In the first stage of a phase II trial reported in JAMA Oncology, O’Reilly et al found poor activity of durvalumab with or without tremelimumab in metastatic pancreatic ductal adenocarcinoma. Owing to the lack of efficacy, study expansion was not pursued.  

The lead-in open-label safety phase of the trial (part A) included 65 patients from 21 sites in six countries who had previously received only one first-line fluorouracil- or gemcitabine-based treatment for recurrent or metastatic disease. Patients were randomly assigned between November 2015 and March 2017 to receive durvalumab at 1,500 mg every 4 weeks plus tremelimumab at 75 mg every 4 weeks for 4 cycles, followed by durvalumab at 1,500 mg every 4 weeks (n = 32); or durvalumab monotherapy at 1,500 mg every 4 weeks (n = 33) for up to 12 months or until disease progression or unacceptable toxicity. The criterion for continuing the study in an expansion phase (part B) was an objective response rate of 10% in either group in part A.

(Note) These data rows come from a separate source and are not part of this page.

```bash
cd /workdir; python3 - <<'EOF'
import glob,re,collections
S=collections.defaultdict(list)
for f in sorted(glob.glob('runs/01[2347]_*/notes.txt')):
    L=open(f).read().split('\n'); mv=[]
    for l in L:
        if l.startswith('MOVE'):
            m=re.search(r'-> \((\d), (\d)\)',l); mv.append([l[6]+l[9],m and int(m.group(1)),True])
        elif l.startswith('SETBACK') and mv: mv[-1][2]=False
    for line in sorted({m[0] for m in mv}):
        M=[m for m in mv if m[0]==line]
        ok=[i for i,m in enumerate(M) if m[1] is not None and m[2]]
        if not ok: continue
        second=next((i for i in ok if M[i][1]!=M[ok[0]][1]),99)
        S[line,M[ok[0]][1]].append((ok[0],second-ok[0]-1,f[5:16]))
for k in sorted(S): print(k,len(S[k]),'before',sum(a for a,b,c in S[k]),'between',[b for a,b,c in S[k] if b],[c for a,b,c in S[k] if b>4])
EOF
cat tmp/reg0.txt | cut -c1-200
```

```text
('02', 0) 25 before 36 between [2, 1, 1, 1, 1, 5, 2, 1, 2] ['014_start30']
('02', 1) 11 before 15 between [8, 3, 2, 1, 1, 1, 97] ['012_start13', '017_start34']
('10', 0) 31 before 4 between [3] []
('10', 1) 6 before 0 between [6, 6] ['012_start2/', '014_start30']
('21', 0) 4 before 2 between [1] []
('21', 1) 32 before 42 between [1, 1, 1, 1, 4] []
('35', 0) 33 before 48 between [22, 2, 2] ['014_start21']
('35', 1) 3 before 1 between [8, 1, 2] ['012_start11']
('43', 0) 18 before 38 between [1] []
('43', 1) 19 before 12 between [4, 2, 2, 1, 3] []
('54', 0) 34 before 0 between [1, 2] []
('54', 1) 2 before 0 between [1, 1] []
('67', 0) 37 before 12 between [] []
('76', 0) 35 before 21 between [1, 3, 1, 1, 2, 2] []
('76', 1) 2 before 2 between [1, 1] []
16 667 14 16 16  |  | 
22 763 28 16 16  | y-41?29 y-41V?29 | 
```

Response and Adverse Events

Objective response was observed in 3.1% of patients in the durvalumab/tremelimumab group and in no patients in the durvalumab monotherapy group.

Treatment-related adverse events of any grade occurred in 34% of the durvalumab/tremelimumab group and 21% of the durvalumab monotherapy group, with the most common being fatigue, diarrhea, and pruritus in both groups. Grade ≥ 3 treatment-related adverse events occurred in 22% vs 6%, with the most common in the durvalumab/tremelimumab group being diarrhea (9%, vs 0% in the monotherapy group) and fatigue (6% vs 0%). Overall, treatment-related adverse events resulted in discontinuation of treatment in 6% of patients.   

The investigators concluded: “Treatment was well tolerated, and the efficacy of durvalumab plus tremelimumab therapy and durvalumab monotherapy reflected a population of patients with metastatic pancreatic ductal adenocarcinoma who had poor prognoses and rapidly progressing disease. Patients were not enrolled in part B because the threshold for efficacy was not met in part A.”

Eileen M. O’Reilly, MD, of Memorial Sloan Kettering Cancer Center and Weill Cornell Medical College, is the corresponding author for the JAMA Oncology article.

Disclosure: The study was funded by AstraZeneca. For full disclosures of the study authors, visit jamanetwork.com.

The content in this post has not been reviewed by the American Society of Clinical Oncology, Inc. (ASCO®) and does not necessarily reflect the ideas and opinions of ASCO®.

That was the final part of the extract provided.